Es waren solche Szenen, nicht die Ballerballer-Action, die den Außerirdischen für uns einst zur Bedrohung machten: Sein Phallus-Kopf, der Appetit, die elendigen Köpersäfte, die andauernd spritzen. Viele Andeutungen, die nie ausgespielt wurden.
„Wer hat den Weizen angebaut?“
Das ganze mörderische Geschehen an Bord des Raumschiffs „Covenant“ wird per Bildschirm vom Roboter überwacht, von dem wir noch nicht wissen, ob es der gute Walter oder der böse David ist. Allein aber, dass er nicht entscheidend eingreift, zeigt, dass Mensch und Alien für ihn Gladiatoren in seiner persönlichen Arena sind. Der Roboter ist Gott-Kaiser geworden, er will sehen, welche Spezies überlebensfähiger ist.
Aber von solchen Gedankenspielen gibt es in „Covenant“ viel zu wenige.
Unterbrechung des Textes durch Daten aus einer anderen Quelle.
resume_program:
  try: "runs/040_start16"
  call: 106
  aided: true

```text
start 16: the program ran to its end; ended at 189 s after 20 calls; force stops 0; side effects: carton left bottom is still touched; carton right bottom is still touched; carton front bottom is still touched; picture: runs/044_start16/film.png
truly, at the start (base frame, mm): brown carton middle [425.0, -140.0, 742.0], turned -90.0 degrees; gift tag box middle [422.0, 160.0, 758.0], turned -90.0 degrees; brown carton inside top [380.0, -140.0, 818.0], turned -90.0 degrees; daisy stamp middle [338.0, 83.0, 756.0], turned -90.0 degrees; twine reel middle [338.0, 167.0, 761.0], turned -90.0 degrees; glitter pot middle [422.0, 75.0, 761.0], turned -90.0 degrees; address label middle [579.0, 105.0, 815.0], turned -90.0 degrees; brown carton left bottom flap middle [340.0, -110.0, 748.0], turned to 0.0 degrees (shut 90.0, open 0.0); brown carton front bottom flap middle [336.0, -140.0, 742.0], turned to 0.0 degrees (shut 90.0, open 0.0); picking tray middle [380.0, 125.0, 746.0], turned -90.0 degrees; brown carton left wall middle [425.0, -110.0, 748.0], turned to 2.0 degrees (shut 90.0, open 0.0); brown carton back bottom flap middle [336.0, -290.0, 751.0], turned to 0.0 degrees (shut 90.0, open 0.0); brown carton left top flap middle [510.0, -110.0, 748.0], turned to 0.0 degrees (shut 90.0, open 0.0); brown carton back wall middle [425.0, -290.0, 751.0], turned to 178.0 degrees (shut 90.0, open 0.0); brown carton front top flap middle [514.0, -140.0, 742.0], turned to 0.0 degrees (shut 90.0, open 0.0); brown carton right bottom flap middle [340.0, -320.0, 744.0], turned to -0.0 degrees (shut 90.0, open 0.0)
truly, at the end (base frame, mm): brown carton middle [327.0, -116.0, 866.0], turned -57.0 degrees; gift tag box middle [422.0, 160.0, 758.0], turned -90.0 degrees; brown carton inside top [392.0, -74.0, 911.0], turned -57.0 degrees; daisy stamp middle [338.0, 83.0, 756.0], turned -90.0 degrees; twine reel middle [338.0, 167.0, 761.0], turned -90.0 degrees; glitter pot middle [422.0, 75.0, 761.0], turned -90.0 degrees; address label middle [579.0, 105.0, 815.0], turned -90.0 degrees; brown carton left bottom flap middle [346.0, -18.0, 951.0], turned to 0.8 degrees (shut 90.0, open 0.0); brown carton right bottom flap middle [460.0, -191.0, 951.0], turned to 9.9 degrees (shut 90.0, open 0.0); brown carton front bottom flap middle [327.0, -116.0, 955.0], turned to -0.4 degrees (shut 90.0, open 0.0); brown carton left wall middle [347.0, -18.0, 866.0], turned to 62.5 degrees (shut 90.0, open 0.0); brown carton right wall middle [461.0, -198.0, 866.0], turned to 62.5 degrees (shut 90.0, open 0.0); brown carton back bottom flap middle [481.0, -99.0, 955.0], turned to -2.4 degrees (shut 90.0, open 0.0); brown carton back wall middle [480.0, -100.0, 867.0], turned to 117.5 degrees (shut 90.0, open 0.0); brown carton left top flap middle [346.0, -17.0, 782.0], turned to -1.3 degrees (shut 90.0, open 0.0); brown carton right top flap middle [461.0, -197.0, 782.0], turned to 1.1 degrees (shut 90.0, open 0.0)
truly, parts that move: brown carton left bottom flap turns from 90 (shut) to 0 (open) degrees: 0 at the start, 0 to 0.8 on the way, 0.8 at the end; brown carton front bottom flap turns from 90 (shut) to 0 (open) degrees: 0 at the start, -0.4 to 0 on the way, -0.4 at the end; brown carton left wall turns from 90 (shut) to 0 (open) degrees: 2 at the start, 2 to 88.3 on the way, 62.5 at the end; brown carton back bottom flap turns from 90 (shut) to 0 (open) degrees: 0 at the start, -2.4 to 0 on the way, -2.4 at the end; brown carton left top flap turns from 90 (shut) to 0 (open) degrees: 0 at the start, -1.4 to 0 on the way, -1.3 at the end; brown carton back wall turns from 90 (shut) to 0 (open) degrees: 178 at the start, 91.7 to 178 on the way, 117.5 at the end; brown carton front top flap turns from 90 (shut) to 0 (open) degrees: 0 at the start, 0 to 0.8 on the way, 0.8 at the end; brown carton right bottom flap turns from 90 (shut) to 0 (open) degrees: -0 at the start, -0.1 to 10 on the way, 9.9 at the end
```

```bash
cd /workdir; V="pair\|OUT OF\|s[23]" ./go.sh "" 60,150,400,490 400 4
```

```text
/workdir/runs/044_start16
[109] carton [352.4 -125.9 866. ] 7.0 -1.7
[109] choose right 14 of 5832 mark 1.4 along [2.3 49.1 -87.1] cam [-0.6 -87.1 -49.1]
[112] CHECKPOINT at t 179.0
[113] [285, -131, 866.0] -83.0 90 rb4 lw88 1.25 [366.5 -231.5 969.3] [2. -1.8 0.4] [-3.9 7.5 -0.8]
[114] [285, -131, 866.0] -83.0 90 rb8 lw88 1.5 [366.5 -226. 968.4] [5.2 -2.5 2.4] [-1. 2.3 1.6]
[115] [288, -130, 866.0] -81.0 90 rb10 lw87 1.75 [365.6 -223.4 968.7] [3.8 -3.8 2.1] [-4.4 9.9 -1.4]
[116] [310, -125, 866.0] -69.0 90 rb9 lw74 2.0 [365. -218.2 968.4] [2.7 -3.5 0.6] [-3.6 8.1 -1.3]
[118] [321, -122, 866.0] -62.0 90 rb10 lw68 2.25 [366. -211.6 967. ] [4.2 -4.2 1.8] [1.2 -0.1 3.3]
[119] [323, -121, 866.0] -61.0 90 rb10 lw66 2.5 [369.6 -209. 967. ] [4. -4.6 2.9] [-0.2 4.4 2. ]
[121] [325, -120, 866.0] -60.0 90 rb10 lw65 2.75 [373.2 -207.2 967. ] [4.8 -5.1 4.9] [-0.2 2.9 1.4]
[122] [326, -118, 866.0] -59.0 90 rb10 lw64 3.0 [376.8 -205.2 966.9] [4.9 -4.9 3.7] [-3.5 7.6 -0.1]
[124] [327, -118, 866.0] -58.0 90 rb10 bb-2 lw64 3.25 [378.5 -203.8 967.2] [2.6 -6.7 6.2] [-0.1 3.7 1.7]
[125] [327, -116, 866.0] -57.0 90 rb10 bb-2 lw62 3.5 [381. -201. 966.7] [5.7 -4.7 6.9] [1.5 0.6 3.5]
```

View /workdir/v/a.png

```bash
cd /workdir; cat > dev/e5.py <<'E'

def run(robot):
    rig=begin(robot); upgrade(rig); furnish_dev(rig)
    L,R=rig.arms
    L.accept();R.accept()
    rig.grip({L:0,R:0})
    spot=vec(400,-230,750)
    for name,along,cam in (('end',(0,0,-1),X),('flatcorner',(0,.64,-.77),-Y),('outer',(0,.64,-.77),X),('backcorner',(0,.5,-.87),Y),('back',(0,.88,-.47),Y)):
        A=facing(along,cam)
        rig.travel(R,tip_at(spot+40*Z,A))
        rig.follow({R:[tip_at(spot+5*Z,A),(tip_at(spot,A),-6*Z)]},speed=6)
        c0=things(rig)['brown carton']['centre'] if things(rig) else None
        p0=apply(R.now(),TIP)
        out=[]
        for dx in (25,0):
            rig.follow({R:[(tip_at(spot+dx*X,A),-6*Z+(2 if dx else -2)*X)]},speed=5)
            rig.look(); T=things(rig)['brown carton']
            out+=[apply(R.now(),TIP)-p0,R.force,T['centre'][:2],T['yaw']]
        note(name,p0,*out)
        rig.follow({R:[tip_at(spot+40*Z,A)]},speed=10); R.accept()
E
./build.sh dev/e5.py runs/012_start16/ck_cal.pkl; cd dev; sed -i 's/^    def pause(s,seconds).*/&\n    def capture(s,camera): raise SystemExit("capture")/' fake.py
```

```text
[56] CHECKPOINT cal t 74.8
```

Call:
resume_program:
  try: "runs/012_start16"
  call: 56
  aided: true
Vielleicht lässt sich der Film mit Ironie besser ertragen. Ausgerechnet zu Jerry Goldsmiths verstörender Titelmelodie stellt Daniels (Katherine Waterston) nach Landung auf dem Planeten sogleich die komischsten Fragen. Als Biologin mit dem Traum einer Hütte am See ist sie die Gegenfigur zu den Technokraten. Sie interessiert sich für Landwirtschaft, erkennt darin den Zivilisationsschritt zum Fortbestand der menschlichen Rasse.
Sie fragt ernst: „Wer hat hier bloß den Weizen angebaut?“. Wer da nicht lacht, der glaubt an Aliens.